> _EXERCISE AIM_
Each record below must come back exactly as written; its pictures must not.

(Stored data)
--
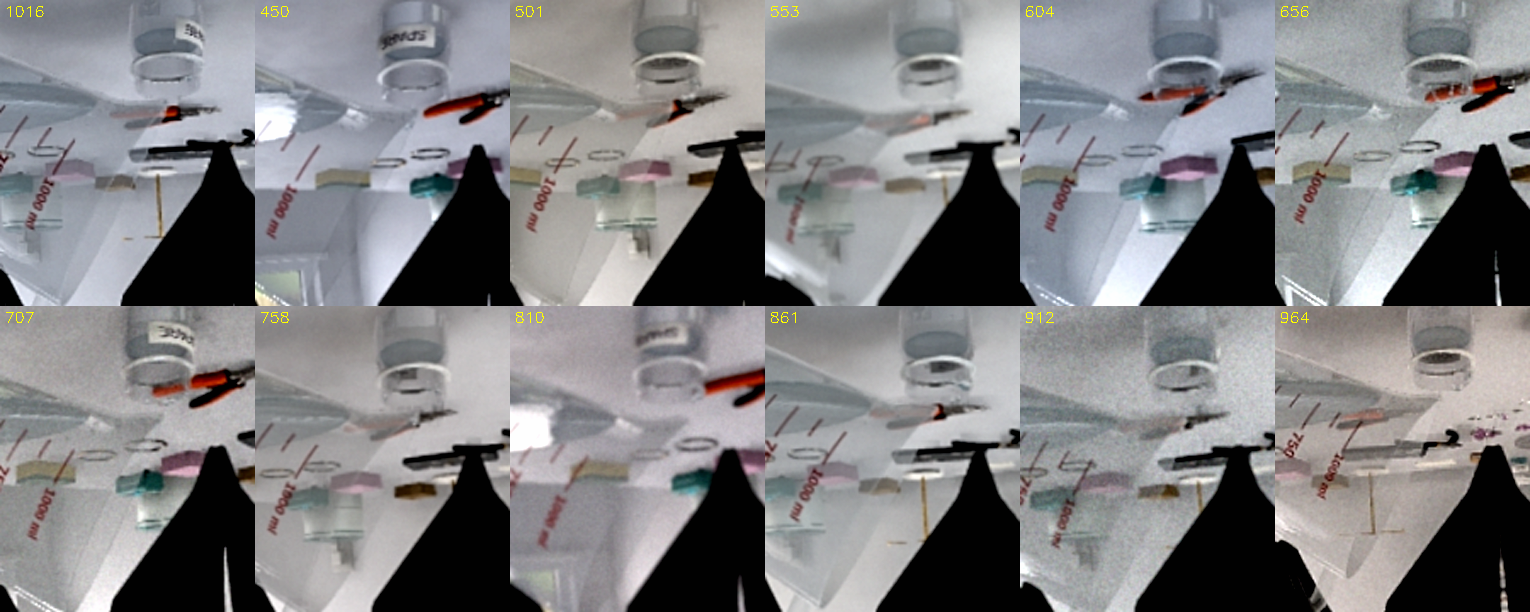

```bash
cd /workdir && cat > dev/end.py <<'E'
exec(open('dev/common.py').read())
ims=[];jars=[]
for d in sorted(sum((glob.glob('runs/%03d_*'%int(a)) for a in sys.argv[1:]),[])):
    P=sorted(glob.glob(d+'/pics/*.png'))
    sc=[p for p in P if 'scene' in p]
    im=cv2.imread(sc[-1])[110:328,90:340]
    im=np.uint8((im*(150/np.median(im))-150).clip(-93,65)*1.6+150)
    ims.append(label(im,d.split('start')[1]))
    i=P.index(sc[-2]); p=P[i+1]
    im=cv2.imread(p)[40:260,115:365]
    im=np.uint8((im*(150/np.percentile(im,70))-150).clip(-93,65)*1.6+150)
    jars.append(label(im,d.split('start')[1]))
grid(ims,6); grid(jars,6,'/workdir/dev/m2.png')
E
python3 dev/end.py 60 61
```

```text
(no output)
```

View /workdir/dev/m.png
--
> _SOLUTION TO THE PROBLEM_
```bash
cd /workdir && cat > dev/end.py <<'E'
exec(open('dev/common.py').read())
ims=[];jars=[]
for d in sorted(sum((glob.glob('runs/%03d_*'%int(a)) for a in sys.argv[1:]),[])):
    P=sorted(glob.glob(d+'/pics/*.png'))
    sc=[p for p in P if 'scene' in p]
    im=cv2.imread(sc[-1])[110:328,90:340]
    im=np.uint8((im*(150/np.median(im))-150).clip(-93,65)*1.6+150)
    ims.append(label(im,d.split('start')[1]))
    i=P.index(sc[-2]); p=P[i+1]
    im=cv2.imread(p)[40:260,115:365]
    im=np.uint8((im*(150/np.percentile(im,70))-150).clip(-93,65)*1.6+150)
    jars.append(label(im,d.split('start')[1]))
grid(ims,6); grid(jars,6,'/workdir/dev/m2.png')
E
python3 dev/end.py 60 61
```

```text
(no output)
```

View /workdir/dev/m.png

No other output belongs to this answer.